BACKGROUND: When consenting patients to dry needling treatment, it is necessary to inform patients of potential risks of harms. OBJECTIVES: The aim of this study was to identify elements and framework for an Informed Consent (IC) risk of harm statement to improve patient decision-making. DESIGN: A virtual Nominal Group Technique (vNGT) methodology was used to achieve consensus among participants to identify what needs to be on a consent form, how it should be framed, and what it should state so patients understand the true risks. METHODS: Eligible participants were identified as one of four groups: legal expert, policy expert, dry needling expert, or patient. The vNGT session consisted of 5 rounds of idea generation and final consensus voting which lasted for 2 h. RESULTS: Five individuals consented to participate. Of the 27 original ideas, 22 reached consensus including ones specifically related to a risk of harms statement: identifying risks and discomforts, identify different sensations, and using a classification to order risks by severity. Consensus was achieved with percent agreement of ≥ 80%. The constructed risk of harm statement had a reading level of grade 7 and provided a list of stratified risks associated with dry needling. CONCLUSION: The generated risk of harm statement can be incorporated on IC forms that require disclosure of risks in both the clinical and research setting. Additionally, further elements were identified by panel participants about defining the framework for an IC form outside of the risk of harm statement. GOV REGISTRATION: NCT05560100 (29/09/22).

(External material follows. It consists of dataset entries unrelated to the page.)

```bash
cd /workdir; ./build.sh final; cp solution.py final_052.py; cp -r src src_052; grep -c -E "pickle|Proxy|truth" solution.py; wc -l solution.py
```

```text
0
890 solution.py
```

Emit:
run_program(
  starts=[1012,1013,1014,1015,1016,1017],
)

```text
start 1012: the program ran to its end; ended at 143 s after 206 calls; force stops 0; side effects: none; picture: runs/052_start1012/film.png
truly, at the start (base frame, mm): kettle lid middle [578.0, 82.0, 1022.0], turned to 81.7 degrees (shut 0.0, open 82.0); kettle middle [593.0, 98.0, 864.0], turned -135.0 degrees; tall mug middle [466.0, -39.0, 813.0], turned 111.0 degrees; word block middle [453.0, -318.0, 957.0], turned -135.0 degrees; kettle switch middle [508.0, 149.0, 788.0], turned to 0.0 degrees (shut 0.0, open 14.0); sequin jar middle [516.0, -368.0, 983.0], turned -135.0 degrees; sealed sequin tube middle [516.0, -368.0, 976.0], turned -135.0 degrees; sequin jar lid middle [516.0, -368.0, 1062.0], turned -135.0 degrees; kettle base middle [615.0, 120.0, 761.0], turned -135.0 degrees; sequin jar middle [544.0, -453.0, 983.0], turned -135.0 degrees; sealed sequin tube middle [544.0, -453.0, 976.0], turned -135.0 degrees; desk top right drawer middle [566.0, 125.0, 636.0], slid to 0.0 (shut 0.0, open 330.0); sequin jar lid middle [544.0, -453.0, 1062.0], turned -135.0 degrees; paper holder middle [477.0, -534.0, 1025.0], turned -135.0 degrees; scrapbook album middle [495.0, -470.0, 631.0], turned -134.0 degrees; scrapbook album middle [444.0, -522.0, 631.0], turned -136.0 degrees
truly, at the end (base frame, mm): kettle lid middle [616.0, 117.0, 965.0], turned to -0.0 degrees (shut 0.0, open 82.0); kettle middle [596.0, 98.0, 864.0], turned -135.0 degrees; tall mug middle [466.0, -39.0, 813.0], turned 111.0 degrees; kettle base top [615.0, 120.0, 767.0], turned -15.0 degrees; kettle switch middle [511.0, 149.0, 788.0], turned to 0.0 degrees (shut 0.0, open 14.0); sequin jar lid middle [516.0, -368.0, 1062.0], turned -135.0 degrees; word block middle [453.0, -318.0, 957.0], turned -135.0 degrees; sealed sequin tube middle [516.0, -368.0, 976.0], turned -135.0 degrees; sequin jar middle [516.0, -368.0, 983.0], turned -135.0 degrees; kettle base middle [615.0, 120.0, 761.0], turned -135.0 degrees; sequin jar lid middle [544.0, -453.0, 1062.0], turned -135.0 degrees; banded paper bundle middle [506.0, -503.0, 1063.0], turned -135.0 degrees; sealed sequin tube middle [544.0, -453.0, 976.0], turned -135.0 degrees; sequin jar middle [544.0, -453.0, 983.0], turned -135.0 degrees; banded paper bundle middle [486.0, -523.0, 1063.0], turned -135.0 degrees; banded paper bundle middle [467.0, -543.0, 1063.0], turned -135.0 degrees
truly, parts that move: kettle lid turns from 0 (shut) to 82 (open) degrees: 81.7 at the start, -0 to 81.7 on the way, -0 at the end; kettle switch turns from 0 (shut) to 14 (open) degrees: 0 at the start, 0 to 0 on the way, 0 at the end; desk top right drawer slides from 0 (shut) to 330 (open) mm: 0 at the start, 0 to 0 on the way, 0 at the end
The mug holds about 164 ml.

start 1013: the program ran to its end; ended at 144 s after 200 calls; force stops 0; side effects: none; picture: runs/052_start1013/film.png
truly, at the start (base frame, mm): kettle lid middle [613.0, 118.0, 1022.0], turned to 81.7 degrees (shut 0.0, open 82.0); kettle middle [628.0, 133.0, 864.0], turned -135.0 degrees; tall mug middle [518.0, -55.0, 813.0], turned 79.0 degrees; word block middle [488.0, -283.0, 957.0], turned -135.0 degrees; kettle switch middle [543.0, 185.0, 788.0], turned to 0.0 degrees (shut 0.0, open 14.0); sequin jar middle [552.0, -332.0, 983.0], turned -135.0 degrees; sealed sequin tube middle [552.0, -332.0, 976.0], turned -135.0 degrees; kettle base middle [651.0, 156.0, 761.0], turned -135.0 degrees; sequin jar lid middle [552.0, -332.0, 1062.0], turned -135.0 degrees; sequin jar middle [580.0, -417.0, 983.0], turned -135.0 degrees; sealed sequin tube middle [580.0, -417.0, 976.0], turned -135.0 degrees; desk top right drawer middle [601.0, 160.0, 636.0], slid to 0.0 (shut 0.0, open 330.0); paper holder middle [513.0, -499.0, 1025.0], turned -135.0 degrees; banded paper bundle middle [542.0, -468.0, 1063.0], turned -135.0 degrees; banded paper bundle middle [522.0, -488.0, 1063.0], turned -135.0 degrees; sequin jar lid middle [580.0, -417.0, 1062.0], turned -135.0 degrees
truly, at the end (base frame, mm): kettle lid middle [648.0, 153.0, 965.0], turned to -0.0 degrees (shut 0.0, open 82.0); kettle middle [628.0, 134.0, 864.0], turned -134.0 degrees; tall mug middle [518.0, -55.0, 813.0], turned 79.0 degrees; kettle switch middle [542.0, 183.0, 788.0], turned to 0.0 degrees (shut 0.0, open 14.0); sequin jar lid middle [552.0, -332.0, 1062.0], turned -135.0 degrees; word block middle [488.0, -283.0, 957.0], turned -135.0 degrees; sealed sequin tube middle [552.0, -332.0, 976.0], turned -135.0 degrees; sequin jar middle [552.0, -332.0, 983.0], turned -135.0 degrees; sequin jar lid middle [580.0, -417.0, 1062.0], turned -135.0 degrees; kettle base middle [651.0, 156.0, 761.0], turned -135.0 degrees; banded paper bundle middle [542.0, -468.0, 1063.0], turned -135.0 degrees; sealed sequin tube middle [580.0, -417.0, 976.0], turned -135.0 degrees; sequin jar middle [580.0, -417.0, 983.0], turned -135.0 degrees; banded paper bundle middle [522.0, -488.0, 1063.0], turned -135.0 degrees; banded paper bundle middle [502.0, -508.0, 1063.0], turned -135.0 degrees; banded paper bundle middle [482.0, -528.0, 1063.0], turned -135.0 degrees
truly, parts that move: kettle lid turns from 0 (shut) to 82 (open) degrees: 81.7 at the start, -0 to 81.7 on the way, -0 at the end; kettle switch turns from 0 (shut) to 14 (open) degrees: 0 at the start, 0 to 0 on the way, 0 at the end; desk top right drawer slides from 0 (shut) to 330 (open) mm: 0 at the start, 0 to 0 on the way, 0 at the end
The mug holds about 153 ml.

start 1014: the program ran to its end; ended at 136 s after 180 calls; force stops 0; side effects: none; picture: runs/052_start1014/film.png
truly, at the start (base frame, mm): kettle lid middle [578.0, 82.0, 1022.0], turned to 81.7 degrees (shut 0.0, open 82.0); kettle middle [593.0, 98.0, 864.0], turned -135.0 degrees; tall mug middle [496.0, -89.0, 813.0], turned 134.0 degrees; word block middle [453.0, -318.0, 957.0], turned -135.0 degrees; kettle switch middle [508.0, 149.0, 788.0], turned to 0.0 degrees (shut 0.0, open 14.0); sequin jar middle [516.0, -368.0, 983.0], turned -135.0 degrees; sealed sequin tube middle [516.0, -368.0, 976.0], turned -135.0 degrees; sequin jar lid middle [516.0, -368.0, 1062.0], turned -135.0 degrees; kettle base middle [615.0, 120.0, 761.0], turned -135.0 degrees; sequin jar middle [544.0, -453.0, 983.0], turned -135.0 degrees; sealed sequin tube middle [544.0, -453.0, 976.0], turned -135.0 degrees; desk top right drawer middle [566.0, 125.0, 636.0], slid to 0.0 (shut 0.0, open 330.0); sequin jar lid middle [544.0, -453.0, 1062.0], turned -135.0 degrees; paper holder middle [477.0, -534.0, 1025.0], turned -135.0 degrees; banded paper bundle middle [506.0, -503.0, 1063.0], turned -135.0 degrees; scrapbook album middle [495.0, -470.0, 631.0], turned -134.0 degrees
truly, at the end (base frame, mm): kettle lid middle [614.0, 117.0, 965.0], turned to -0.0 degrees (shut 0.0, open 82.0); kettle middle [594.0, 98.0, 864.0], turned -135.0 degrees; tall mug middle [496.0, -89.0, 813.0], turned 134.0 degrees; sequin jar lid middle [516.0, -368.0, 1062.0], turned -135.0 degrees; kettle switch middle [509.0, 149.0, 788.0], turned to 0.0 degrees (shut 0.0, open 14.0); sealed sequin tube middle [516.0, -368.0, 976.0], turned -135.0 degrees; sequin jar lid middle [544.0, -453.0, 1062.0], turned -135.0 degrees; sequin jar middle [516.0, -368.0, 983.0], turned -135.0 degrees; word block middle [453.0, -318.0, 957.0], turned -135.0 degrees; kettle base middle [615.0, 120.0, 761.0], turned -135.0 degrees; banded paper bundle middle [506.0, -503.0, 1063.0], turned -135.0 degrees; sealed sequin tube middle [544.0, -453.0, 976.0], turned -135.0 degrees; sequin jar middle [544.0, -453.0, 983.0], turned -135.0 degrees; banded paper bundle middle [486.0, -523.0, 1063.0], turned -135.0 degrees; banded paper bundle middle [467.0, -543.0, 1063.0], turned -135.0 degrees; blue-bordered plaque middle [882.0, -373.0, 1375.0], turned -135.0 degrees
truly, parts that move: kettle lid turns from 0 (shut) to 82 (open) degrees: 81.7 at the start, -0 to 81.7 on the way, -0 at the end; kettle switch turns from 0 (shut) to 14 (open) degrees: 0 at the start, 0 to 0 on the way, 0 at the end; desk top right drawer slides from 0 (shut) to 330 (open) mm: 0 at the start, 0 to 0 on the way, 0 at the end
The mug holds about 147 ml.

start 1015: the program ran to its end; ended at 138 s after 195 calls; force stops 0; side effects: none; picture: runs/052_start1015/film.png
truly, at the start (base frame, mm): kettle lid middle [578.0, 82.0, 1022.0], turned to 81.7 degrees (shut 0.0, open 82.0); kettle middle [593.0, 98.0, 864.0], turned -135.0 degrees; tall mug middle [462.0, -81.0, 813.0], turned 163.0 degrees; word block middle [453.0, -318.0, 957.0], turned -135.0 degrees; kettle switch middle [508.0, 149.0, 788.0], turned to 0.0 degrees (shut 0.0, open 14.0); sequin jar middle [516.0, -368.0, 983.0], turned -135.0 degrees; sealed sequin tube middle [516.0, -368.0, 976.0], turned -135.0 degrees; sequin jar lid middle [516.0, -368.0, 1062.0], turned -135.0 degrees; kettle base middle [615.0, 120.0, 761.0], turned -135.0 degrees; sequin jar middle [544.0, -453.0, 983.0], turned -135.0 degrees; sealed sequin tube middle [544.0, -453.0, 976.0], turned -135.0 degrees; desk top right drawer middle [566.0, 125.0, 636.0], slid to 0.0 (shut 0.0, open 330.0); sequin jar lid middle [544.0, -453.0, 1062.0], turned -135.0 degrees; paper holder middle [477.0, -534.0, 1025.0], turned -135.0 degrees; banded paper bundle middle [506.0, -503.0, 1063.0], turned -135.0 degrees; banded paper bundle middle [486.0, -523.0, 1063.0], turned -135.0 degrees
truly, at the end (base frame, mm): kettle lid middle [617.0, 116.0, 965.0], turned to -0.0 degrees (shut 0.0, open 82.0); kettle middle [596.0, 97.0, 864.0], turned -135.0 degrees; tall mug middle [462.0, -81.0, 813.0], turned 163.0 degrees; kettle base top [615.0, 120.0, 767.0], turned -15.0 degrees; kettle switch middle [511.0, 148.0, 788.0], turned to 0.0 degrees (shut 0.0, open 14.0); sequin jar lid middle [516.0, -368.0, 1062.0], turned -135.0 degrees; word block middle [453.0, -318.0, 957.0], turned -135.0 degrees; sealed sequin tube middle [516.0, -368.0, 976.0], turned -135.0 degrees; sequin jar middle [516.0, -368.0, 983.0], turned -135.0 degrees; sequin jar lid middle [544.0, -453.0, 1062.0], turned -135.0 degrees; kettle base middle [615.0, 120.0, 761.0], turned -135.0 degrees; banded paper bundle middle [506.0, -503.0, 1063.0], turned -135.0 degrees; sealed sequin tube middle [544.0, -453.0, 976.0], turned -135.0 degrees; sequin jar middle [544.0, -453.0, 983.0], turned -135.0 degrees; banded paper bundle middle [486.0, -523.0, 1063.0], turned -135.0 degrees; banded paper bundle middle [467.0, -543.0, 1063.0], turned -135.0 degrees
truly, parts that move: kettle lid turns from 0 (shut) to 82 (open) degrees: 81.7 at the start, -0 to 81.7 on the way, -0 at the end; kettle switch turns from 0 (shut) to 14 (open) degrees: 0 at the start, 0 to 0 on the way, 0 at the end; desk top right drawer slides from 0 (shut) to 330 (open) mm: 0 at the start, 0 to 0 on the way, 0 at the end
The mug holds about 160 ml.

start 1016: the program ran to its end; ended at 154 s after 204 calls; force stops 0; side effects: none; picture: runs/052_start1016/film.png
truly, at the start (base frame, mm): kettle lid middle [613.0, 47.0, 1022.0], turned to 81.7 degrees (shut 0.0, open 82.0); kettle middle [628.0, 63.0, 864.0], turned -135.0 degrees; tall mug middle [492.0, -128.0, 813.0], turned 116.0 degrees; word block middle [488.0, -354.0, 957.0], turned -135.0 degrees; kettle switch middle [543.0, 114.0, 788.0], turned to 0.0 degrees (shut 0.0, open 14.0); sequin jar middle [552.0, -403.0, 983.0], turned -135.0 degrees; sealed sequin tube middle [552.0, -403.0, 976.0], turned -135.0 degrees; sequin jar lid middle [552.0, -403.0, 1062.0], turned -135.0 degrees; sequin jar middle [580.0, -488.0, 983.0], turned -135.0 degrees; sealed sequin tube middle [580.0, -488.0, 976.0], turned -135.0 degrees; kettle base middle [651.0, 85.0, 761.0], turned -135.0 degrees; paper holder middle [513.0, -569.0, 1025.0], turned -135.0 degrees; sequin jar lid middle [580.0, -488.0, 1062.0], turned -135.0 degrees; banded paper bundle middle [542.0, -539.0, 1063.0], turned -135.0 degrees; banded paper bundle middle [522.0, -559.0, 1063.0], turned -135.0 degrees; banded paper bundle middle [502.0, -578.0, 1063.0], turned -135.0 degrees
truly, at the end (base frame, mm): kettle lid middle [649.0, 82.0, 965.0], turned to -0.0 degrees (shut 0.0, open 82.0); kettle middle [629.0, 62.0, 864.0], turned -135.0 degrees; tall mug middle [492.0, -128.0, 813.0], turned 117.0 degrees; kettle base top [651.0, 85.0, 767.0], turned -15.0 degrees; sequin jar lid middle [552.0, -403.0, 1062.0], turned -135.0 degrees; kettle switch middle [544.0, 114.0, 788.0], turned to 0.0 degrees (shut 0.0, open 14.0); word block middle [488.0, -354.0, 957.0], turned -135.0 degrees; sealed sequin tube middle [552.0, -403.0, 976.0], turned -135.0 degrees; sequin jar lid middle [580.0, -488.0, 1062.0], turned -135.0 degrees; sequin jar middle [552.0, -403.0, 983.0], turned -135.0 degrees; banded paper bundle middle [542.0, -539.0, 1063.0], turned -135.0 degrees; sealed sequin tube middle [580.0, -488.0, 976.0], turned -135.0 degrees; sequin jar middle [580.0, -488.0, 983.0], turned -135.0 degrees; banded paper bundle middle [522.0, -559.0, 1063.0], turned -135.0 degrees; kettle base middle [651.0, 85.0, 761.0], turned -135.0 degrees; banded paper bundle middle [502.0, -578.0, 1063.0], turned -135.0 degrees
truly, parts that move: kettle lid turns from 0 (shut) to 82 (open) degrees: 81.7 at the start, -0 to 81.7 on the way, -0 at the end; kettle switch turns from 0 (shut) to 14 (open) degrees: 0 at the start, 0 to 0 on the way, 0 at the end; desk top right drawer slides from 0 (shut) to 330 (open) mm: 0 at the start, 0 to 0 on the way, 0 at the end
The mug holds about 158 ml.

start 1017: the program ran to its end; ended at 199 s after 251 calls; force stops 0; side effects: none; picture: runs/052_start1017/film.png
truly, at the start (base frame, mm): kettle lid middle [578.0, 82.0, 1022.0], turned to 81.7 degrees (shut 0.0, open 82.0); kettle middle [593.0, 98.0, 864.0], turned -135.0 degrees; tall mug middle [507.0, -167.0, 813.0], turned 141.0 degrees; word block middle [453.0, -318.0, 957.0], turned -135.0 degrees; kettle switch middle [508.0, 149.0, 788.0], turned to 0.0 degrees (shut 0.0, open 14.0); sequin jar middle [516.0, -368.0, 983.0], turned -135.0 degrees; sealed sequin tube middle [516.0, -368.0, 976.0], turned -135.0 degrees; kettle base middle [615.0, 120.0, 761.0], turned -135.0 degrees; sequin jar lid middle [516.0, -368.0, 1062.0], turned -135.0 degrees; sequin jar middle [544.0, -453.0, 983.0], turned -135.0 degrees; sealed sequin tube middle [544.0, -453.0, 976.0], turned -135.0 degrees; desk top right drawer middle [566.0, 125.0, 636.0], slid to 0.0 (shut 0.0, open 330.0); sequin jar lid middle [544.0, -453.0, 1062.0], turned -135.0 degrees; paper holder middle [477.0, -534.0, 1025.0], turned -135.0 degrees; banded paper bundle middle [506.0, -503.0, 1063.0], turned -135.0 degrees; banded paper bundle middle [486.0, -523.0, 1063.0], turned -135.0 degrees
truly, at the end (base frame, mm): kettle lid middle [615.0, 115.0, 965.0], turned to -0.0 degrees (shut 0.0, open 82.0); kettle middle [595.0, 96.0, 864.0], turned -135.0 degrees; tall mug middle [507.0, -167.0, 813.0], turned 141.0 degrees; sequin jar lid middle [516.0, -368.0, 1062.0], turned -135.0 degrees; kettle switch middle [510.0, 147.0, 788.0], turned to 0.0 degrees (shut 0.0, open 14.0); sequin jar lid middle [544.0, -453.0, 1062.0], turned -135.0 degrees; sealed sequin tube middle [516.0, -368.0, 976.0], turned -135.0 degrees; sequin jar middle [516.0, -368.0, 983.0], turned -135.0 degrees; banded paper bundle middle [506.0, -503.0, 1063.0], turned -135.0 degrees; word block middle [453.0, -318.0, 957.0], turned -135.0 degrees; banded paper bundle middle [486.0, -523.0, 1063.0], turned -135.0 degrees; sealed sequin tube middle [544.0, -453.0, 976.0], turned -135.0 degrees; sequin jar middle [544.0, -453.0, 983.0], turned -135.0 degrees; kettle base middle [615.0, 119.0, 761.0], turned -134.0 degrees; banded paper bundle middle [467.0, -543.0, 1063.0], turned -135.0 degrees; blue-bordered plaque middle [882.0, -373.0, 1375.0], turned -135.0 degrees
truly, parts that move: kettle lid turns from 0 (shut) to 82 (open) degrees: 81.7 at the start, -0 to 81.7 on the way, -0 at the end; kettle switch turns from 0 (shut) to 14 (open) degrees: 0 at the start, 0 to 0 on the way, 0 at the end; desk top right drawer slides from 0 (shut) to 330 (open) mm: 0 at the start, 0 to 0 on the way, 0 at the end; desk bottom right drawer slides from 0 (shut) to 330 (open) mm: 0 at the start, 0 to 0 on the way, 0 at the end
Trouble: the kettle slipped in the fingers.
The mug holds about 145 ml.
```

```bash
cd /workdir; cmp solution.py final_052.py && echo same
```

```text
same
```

Identifying which adverse events associated with dry needling should be included for informed consent: A modified e-Delphi study.

OBJECTIVE: Dry needling (DN) uses a monofilament needle to reduce pain and is performed by various healthcare professions. Due to the invasive needle puncture, adverse events (AEs) have been associated with DN. It is unclear, which AEs should be included in a risk statement for Informed Consent (IC). The purpose of this study was to identify which AEs should be included in a risk statement for IC. METHODS: A three-round e-Delphi study was undertaken using a panel of DN experts. Expert inclusion criteria included: (1) ≥5 years practice performing DN and one of the following secondary criteria: (A) certification in DN; (B) completion of a manual therapy fellowship that included DN training; or (C) ≥1 publication involving the use of DN. Participants rated their level of agreement using a 4-point Likert scale. Consensus was defined as either: 1) ≥80% agreement; or 2) ≥70% and <80% agreement with median ≥3, interquartile range ≤1, and standard deviation ≤1. RESULTS: A total of 14 (28%) AEs achieved final consensus in Round 3 for inclusion on IC. Kendall's Coefficient (w) of agreement for Round 2 was 0.213 and improved to 0.349 after Round 3. Wilcoxon rank tests revealed statistically significant changes for 12 of the 50 AEs. CONCLUSION: Consensus was attained for 14 AEs for inclusion on IC. The AEs identified can be used for the development of a shorter, more concise IC risk statement. A total of 93.6% of experts agreed on definitions for AE classification.